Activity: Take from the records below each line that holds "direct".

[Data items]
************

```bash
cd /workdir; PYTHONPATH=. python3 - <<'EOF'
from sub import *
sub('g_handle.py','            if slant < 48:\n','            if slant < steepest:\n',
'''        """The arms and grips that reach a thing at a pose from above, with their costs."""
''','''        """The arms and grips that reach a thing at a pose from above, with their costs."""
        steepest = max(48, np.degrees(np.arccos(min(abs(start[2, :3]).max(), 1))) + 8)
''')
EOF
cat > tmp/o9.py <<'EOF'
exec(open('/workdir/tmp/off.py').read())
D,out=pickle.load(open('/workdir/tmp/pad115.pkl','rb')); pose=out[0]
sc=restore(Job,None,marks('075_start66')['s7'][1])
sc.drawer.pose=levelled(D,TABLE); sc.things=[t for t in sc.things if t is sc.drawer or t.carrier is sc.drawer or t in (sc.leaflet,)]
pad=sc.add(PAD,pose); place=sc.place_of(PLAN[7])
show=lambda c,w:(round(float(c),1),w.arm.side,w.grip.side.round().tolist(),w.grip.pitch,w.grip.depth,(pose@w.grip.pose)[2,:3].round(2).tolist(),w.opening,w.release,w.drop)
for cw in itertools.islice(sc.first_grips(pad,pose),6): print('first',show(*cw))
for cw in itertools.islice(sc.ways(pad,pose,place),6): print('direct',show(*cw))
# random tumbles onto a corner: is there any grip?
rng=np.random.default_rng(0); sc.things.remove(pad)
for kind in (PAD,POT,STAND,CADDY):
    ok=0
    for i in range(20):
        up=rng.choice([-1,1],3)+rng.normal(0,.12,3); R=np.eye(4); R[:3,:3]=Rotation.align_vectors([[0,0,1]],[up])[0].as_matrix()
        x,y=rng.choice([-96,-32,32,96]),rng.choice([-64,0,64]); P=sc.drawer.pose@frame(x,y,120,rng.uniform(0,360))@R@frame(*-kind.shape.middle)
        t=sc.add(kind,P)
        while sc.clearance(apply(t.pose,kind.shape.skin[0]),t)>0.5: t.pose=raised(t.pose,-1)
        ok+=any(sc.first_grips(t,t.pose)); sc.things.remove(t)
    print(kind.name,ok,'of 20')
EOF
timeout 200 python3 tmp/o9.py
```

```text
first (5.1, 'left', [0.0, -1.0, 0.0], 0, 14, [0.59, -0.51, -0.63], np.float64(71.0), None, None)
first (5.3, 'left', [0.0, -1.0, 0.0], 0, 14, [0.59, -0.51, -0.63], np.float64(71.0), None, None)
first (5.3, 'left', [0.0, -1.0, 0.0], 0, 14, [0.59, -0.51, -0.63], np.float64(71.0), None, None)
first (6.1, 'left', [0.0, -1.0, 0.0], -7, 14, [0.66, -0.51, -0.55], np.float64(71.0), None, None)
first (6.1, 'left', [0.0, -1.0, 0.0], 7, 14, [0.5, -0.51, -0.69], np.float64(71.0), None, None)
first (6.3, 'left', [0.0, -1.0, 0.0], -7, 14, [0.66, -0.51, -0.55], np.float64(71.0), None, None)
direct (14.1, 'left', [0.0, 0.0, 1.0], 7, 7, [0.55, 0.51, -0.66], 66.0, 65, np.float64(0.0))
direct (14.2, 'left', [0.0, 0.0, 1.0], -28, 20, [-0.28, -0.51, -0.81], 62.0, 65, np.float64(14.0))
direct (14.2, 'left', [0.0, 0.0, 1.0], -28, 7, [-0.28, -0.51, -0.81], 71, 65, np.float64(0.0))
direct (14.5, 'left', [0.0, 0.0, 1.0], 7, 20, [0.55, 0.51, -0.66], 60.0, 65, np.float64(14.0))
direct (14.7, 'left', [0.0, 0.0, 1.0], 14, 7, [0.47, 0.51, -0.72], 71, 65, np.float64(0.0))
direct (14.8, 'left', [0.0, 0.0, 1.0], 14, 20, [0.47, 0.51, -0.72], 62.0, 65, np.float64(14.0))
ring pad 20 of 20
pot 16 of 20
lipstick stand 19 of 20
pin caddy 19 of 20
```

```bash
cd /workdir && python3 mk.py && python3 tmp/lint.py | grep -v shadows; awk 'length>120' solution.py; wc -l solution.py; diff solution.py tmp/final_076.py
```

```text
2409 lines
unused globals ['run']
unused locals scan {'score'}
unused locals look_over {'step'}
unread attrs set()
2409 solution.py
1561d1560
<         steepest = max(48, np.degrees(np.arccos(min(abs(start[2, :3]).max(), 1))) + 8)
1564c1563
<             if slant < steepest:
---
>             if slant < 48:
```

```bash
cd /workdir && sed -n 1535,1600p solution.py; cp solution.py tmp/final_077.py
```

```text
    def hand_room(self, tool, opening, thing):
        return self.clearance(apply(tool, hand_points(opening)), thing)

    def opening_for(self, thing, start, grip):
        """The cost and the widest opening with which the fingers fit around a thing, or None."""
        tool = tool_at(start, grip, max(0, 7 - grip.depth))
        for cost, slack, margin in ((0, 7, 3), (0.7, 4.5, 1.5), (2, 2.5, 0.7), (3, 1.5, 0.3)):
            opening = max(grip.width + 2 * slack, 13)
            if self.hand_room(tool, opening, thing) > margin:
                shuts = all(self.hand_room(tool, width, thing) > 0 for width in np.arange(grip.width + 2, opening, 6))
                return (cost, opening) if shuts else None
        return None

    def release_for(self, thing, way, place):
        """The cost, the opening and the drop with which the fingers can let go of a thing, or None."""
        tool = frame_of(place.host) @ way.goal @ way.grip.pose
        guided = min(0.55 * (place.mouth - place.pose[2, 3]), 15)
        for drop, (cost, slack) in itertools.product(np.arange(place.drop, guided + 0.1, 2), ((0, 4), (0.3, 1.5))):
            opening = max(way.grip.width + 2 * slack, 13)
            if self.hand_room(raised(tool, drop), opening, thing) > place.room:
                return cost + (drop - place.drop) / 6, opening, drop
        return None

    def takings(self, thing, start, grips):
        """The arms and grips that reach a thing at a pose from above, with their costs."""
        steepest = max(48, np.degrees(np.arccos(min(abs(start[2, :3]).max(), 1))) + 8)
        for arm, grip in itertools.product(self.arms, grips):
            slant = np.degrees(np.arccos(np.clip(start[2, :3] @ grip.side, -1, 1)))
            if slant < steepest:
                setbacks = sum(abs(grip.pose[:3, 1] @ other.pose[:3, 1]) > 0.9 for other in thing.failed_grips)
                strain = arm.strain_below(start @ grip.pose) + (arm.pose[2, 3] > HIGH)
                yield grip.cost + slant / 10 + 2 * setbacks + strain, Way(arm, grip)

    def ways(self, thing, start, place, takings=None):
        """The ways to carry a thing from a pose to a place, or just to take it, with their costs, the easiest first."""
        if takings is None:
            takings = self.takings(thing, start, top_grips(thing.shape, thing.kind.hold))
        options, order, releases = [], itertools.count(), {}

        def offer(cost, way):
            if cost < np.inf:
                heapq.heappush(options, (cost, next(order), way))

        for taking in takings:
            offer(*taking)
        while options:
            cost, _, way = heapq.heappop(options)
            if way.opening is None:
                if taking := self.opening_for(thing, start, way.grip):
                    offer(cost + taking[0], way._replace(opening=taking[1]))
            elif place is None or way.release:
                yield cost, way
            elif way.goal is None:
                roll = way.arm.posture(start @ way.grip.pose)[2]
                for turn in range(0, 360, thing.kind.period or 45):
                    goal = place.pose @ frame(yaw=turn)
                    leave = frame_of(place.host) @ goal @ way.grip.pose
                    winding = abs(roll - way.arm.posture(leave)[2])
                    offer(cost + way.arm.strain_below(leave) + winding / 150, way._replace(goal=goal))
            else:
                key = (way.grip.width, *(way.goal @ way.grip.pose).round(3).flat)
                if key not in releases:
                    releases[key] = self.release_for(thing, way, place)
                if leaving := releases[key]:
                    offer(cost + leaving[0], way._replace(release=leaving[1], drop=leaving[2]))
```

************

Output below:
for cw in itertools.islice(sc.ways(pad,pose,place),6): print('direct',show(*cw))
direct (14.1, 'left', [0.0, 0.0, 1.0], 7, 7, [0.55, 0.51, -0.66], 66.0, 65, np.float64(0.0))
direct (14.2, 'left', [0.0, 0.0, 1.0], -28, 20, [-0.28, -0.51, -0.81], 62.0, 65, np.float64(14.0))
direct (14.2, 'left', [0.0, 0.0, 1.0], -28, 7, [-0.28, -0.51, -0.81], 71, 65, np.float64(0.0))
direct (14.5, 'left', [0.0, 0.0, 1.0], 7, 20, [0.55, 0.51, -0.66], 60.0, 65, np.float64(14.0))
direct (14.7, 'left', [0.0, 0.0, 1.0], 14, 7, [0.47, 0.51, -0.72], 71, 65, np.float64(0.0))
direct (14.8, 'left', [0.0, 0.0, 1.0], 14, 20, [0.47, 0.51, -0.72], 62.0, 65, np.float64(14.0))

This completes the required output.